A shapeless, blackened pile of metal—the remains of the iron Cerberus.

Kasamarchi puttering in the distant corner.

Lighting a candle, he put it on the half-destroyed altar. By its side, he laid down the rolled-up feather from his bag. A tiny pouch on a string from his pocket followed.

“What’s that?” I asked, nodding at the pouch.

“Burdock seeds,” he replied. “Too few. We need more.” Collecting all the seeds stuck to his vest, he started to pick them from mine. I stood motionless, remembering how my own mother removed burdock seeds and stalks of grass from my clothes when I’d come home after playing outdoors with local boys.

Completing the cleaning, Kasamarchi tossed all the collected seeds into the pouch and tied it.

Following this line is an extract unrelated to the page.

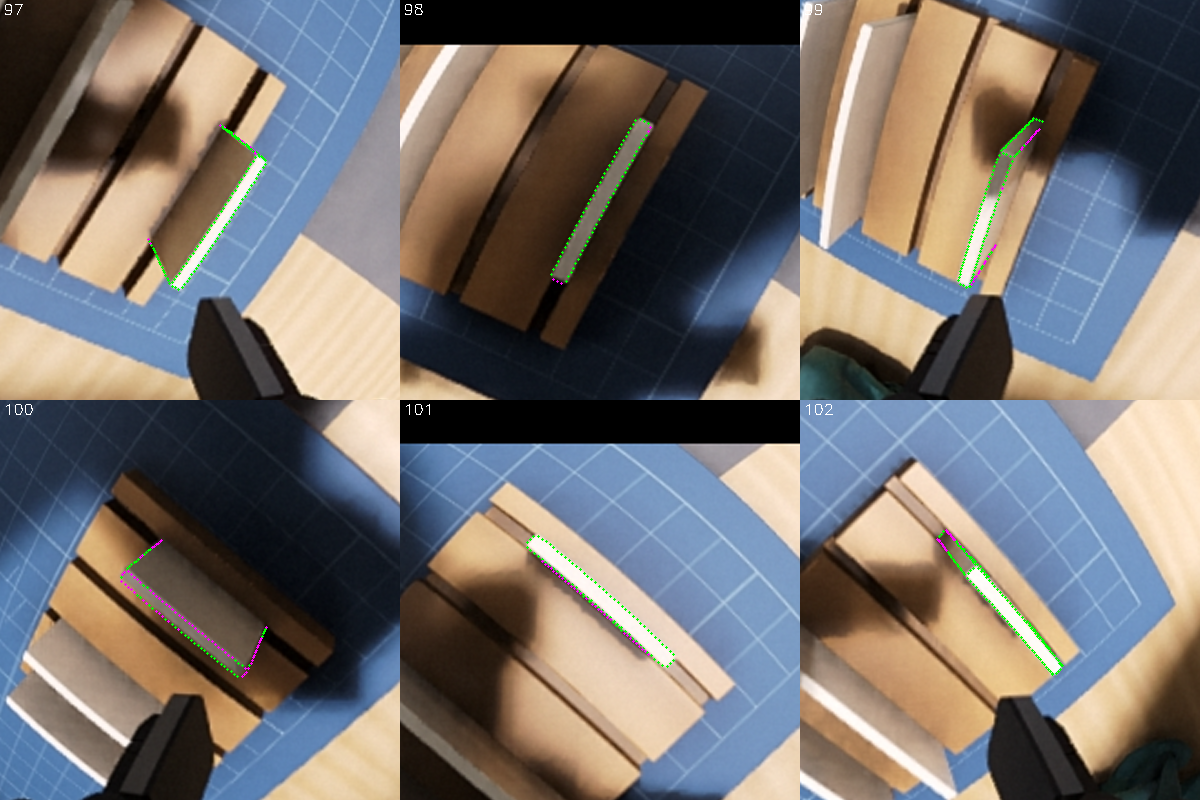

Then he brought the feather to the candle. As it caught fire, spreading a smell of burning flesh, Kasamarchi dipped the pouch into the thick white smoke.

Swinging like a pendulum in front of the altar, and keeping his eyes on the pouch, the boy sang over and over, “Bzzzzzz…bzzzzzz…bzzzzzzz…”

When the feather burned down, Kasamarchi untied the pouch, poured the bluish-gray ashes in and, still making that weird buzzing sound, kneaded the bag’s contents for a while. Tying the pouch, he put it back around his neck, slightly below the whistle.

There were fewer flashes of lightning outside, and longer pauses between a flash and a peal of thunder as the storm left Lerk.

“Let’s go.” Kasamarchi stood up. “The patrol is coming soon; Raven pointed to this place. To the Magister’s great surprise.” He flashed a white smile, adjusting the pouch around his neck.

Seizing my hand, he dragged me outside, into the subsiding rain.

***

…I woke from the memories.

The tired sun was rolling down, right onto the sharp rocks, losing its dazzling whiteness and filling with crimson blood.

The Budrahrium’s gray tower was already close.

“We’ll reach it by dusk,” Kasamarchi told me.

I sighed, enduring another cold, sticky lick from the rough tongue of Fear.